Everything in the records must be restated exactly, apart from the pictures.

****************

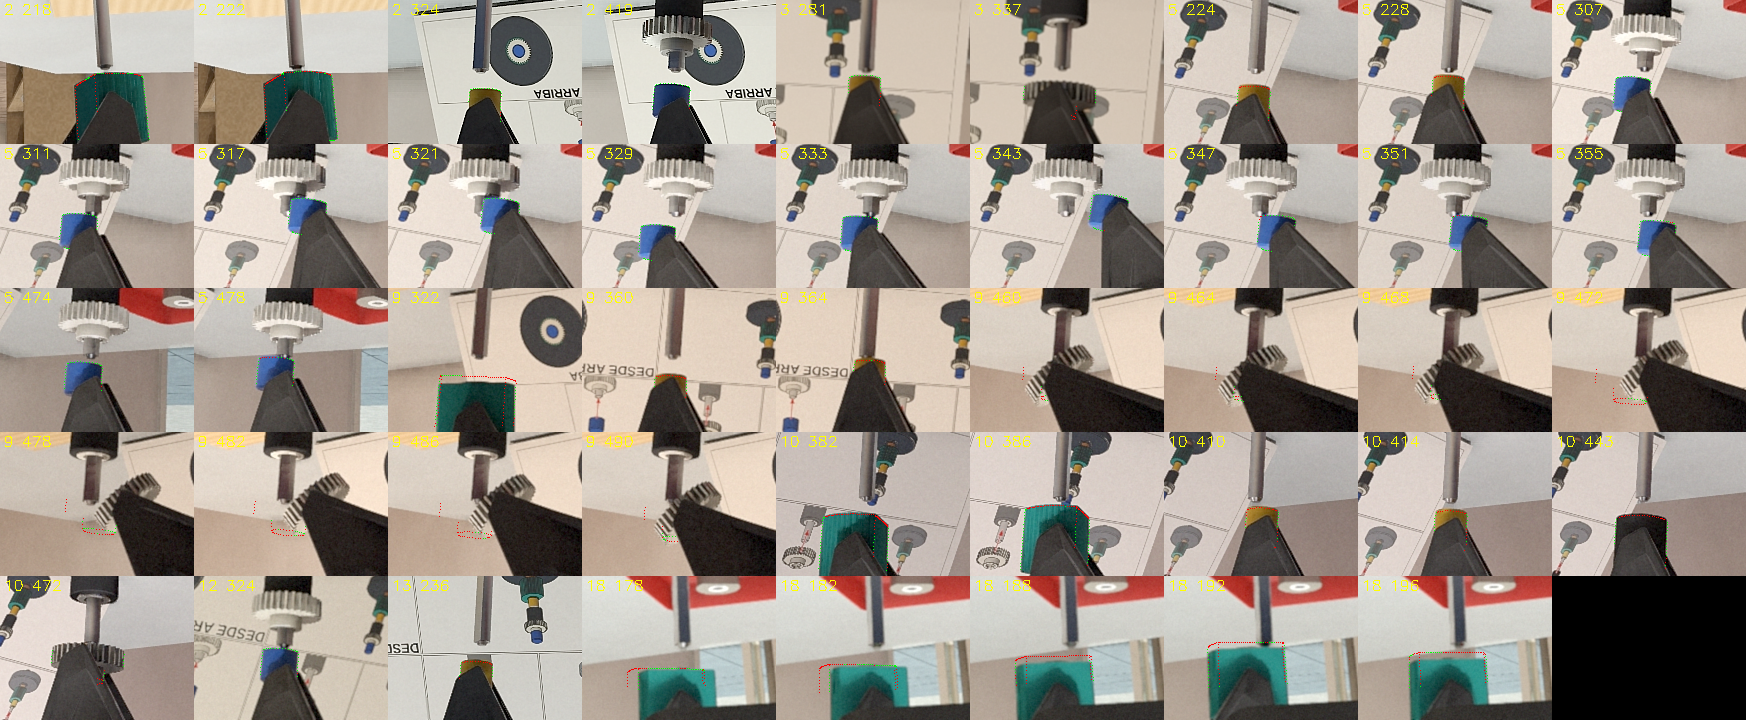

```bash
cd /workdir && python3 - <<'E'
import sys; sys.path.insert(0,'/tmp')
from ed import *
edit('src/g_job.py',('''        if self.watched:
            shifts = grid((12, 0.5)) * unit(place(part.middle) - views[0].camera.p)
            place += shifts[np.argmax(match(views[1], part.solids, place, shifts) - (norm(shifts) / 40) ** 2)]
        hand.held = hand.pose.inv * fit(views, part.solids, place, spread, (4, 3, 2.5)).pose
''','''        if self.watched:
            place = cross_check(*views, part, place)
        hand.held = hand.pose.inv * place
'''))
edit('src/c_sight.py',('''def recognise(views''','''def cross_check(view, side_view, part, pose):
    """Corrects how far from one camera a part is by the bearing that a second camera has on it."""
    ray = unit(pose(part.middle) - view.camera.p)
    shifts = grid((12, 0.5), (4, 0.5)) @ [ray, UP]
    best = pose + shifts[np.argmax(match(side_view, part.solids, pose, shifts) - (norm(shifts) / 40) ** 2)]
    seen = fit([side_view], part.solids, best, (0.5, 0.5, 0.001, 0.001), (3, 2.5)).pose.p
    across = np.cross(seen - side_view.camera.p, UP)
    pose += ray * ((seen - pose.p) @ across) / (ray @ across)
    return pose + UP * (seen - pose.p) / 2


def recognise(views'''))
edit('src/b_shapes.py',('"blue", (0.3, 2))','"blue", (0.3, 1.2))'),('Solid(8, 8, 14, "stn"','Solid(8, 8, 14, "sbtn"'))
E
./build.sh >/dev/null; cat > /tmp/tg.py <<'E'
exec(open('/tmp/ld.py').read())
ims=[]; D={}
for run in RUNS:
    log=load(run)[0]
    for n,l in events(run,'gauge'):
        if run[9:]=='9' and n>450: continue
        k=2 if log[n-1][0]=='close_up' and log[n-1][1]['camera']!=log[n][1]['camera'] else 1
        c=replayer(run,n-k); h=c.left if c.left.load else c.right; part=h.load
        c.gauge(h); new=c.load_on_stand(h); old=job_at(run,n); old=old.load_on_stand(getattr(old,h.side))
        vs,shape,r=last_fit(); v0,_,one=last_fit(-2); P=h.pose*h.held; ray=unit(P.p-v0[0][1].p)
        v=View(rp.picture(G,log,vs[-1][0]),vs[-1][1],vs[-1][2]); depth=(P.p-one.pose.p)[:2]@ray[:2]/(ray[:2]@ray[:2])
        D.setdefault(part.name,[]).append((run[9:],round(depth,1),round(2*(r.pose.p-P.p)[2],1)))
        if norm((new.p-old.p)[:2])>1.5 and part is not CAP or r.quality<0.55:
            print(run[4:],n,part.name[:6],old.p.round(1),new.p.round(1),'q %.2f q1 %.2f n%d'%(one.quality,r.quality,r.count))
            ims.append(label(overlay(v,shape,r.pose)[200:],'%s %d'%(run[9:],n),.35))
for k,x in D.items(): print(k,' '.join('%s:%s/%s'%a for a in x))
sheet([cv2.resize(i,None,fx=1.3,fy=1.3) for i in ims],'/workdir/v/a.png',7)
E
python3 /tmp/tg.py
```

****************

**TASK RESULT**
```bash
cd /workdir && python3 - <<'E'
import sys; sys.path.insert(0,'/tmp')
from ed import *
edit('src/g_job.py',('''        if self.watched:
            shifts = grid((12, 0.5)) * unit(place(part.middle) - views[0].camera.p)
            place += shifts[np.argmax(match(views[1], part.solids, place, shifts) - (norm(shifts) / 40) ** 2)]
        hand.held = hand.pose.inv * fit(views, part.solids, place, spread, (4, 3, 2.5)).pose
''','''        if self.watched:
            place = cross_check(*views, part, place)
        hand.held = hand.pose.inv * place
'''))
edit('src/c_sight.py',('''def recognise(views''','''def cross_check(view, side_view, part, pose):
    """Corrects how far from one camera a part is by the bearing that a second camera has on it."""
    ray = unit(pose(part.middle) - view.camera.p)
    shifts = grid((12, 0.5), (4, 0.5)) @ [ray, UP]
    best = pose + shifts[np.argmax(match(side_view, part.solids, pose, shifts) - (norm(shifts) / 40) ** 2)]
    seen = fit([side_view], part.solids, best, (0.5, 0.5, 0.001, 0.001), (3, 2.5)).pose.p
    across = np.cross(seen - side_view.camera.p, UP)
    pose += ray * ((seen - pose.p) @ across) / (ray @ across)
    return pose + UP * (seen - pose.p) / 2


def recognise(views'''))
edit('src/b_shapes.py',('"blue", (0.3, 2))','"blue", (0.3, 1.2))'),('Solid(8, 8, 14, "stn"','Solid(8, 8, 14, "sbtn"'))
E
./build.sh >/dev/null; cat > /tmp/tg.py <<'E'
exec(open('/tmp/ld.py').read())
ims=[]; D={}
for run in RUNS:
    log=load(run)[0]
    for n,l in events(run,'gauge'):
        if run[9:]=='9' and n>450: continue
        k=2 if log[n-1][0]=='close_up' and log[n-1][1]['camera']!=log[n][1]['camera'] else 1
        c=replayer(run,n-k); h=c.left if c.left.load else c.right; part=h.load
        c.gauge(h); new=c.load_on_stand(h); old=job_at(run,n); old=old.load_on_stand(getattr(old,h.side))
        vs,shape,r=last_fit(); v0,_,one=last_fit(-2); P=h.pose*h.held; ray=unit(P.p-v0[0][1].p)
        v=View(rp.picture(G,log,vs[-1][0]),vs[-1][1],vs[-1][2]); depth=(P.p-one.pose.p)[:2]@ray[:2]/(ray[:2]@ray[:2])
        D.setdefault(part.name,[]).append((run[9:],round(depth,1),round(2*(r.pose.p-P.p)[2],1)))
        if norm((new.p-old.p)[:2])>1.5 and part is not CAP or r.quality<0.55:
            print(run[4:],n,part.name[:6],old.p.round(1),new.p.round(1),'q %.2f q1 %.2f n%d'%(one.quality,r.quality,r.count))
            ims.append(label(overlay(v,shape,r.pose)[200:],'%s %d'%(run[9:],n),.35))
for k,x in D.items(): print(k,' '.join('%s:%s/%s'%a for a in x))
sheet([cv2.resize(i,None,fx=1.3,fy=1.3) for i in ims],'/workdir/v/a.png',7)
E
python3 /tmp/tg.py
```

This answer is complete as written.